Grocery strikers turn violent and beat a person.

By Onell R. Soto
UNION-TRIBUNE STAFF WRITER

October 22, 2003


K.C. ALFRED / Union-Tribune
Picketers are reflected in the window at the Ralphs on Montezuma Road where a customer had the aisle to herself.
CHULA VISTA – Two locked-out supermarket union members are facing charges in the beating of a replacement worker with a baseball bat last week.

Simon Jose Thompson, 33, and Charles Matthew Olvera, 27, both of Chula Vista, remained in jail yesterday on suspicion of assault and conspiracy, California Highway Patrol spokesman Mark Gregg said.


A prosecutor said a formal decision on charges is expected today.

The 27-year-old replacement worker had just left the Ralphs supermarket on East Palomar Street in Chula Vista early Friday morning when his car was followed by the two pickets "apparently attempting to run it off the road," Gregg said.

The two used their car to block his vehicle at the Main Street on-ramp to northbound Interstate 805, and everyone got out of their cars, he said.

One of the men then struck the replacement worker in the face and chest with a baseball bat. The other man punched the replacement worker, Gregg said. The two men also knocked out the back windows of the replacement worker's car.

Gregg did not identify the injured worker. The man told officers he didn't need medical help, but later went to a hospital on his own and was told that surgeons will have to rebuild his face for it to heal correctly, Gregg said.
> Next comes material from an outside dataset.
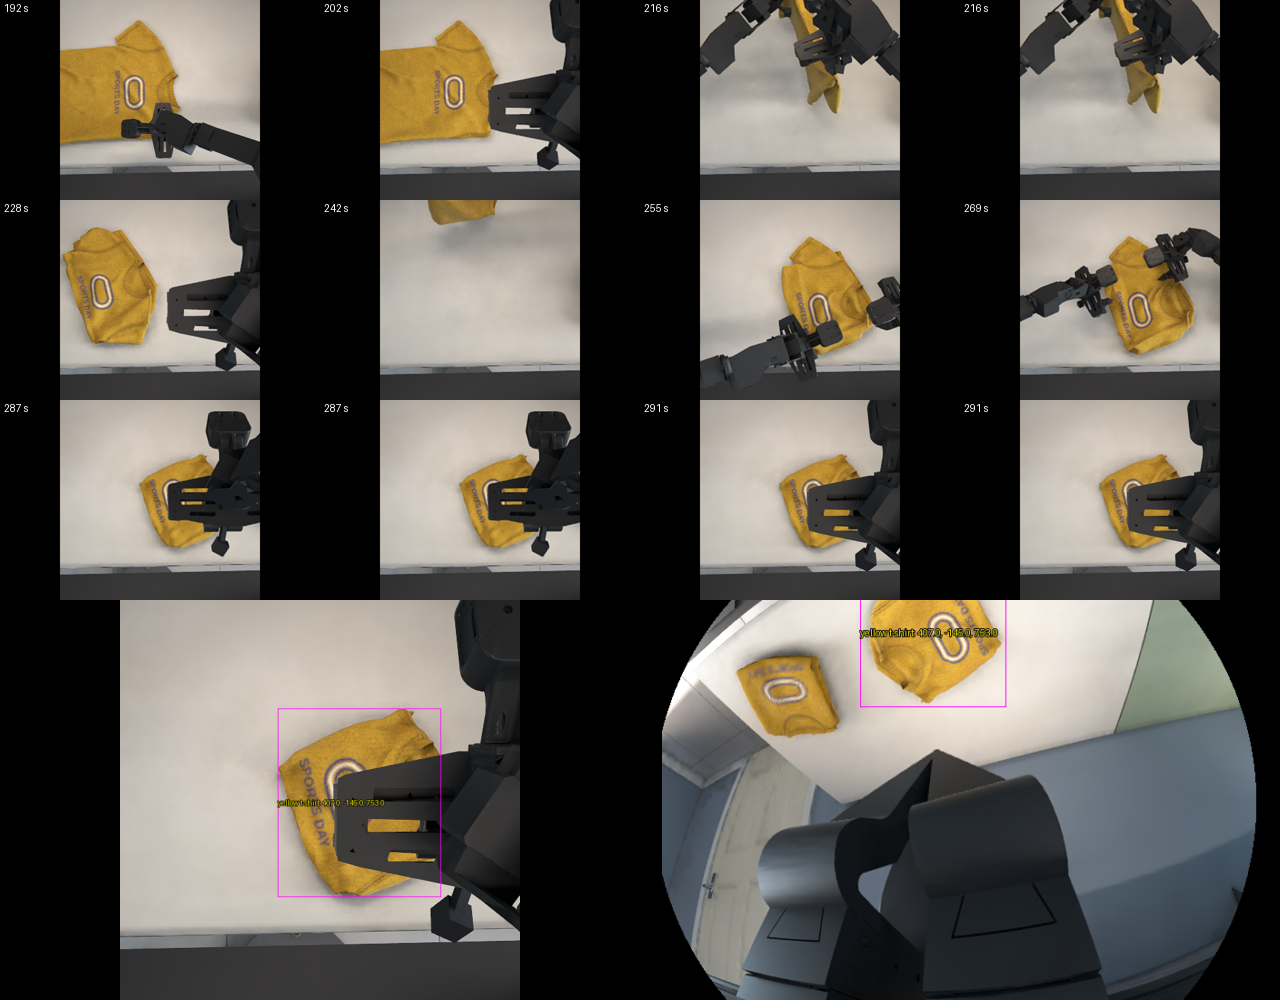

The two union members were arrested Friday afternoon after an investigation by CHP investigators, he said.

Calls to Ralphs and union officials were not returned.

The incident is the first in which labor violence has led to felony charges locally since union members struck Vons and were locked out by management at Ralphs and Albertson's supermarkets Oct. 11, said a spokesman for the District Attorney's Office.

Elsewhere, reported arrests include a 17-year-old Riverside girl accused of shooting a pellet gun at pickets, and a locked-out worker in Fullerton accused of hitting a truck with his picket sign, threatening the driver, and then closing a truck door on the driver's hand.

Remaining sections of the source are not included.